Oil supply shocks lift U.S. inflation to 3.8%

Oil supply disruptions tied to the U.S.-Iran conflict raised annual U.S. inflation to 3.8%, lowering market odds of a Federal Reserve rate cut by June 2026.

U.S. annual consumer inflation rose to 3.8% in the latest reading, the highest rate since May 2023. The increase followed sharp jumps in gasoline and fuel oil prices after oil supply routes were disrupted amid the U.S.-Iran conflict and partial closures of the Strait of Hormuz.

Prediction markets cut the odds of a Federal Reserve rate reduction by June 2026 to about 2.4%, down from roughly 3% a week earlier. A market gauge showing the probability of no rate cuts in 2026 rose to about 61.9% from 57% the previous day.

Higher energy costs pushed the headline consumer price figure upward. Traders and market participants adjusted their expectations for the timing of monetary easing in response to the inflation reading.

The Federal Reserve will consider incoming reports on consumer prices, wages and employment when setting policy. Officials must weigh inflation developments against growth indicators.

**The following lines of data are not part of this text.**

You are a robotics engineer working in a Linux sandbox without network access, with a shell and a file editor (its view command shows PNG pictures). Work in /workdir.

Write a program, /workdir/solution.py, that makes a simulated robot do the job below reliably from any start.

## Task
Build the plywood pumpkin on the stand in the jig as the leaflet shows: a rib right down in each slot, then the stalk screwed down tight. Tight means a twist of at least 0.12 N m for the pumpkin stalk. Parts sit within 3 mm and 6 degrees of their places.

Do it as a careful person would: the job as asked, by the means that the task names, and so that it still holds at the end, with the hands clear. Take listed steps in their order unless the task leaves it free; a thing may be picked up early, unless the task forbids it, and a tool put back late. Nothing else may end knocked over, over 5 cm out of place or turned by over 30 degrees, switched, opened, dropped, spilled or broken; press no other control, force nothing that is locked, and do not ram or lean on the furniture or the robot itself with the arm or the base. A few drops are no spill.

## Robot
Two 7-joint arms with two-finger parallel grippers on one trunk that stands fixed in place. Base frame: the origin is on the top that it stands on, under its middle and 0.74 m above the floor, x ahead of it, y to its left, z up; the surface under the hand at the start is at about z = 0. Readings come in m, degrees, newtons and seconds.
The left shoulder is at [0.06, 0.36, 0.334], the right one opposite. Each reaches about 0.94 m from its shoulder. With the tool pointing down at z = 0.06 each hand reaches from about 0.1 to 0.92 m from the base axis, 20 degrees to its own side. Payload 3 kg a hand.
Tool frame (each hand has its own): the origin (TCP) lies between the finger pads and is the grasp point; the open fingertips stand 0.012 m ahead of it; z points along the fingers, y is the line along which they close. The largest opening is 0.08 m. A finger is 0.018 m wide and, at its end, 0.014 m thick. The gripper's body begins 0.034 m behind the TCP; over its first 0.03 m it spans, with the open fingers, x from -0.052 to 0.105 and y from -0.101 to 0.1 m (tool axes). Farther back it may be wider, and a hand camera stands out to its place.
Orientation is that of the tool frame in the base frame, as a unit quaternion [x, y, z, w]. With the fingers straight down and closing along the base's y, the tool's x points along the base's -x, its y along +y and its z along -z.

Developments in oil supply and tensions in the Gulf could affect future inflation readings. Further disruptions to crude shipments or spikes in fuel prices would likely keep upward pressure on consumer prices, while eased supply strains could reduce that pressure.

Market participants are watching Federal Open Market Committee statements, remarks from Federal Reserve Chair Jerome Powell and regular economic releases such as monthly CPI and employment data for signals on policy timing.

The 3.8% annual rate reverses earlier declines and is reflected in market pricing that now shows a lower chance of Fed rate cuts in 2026.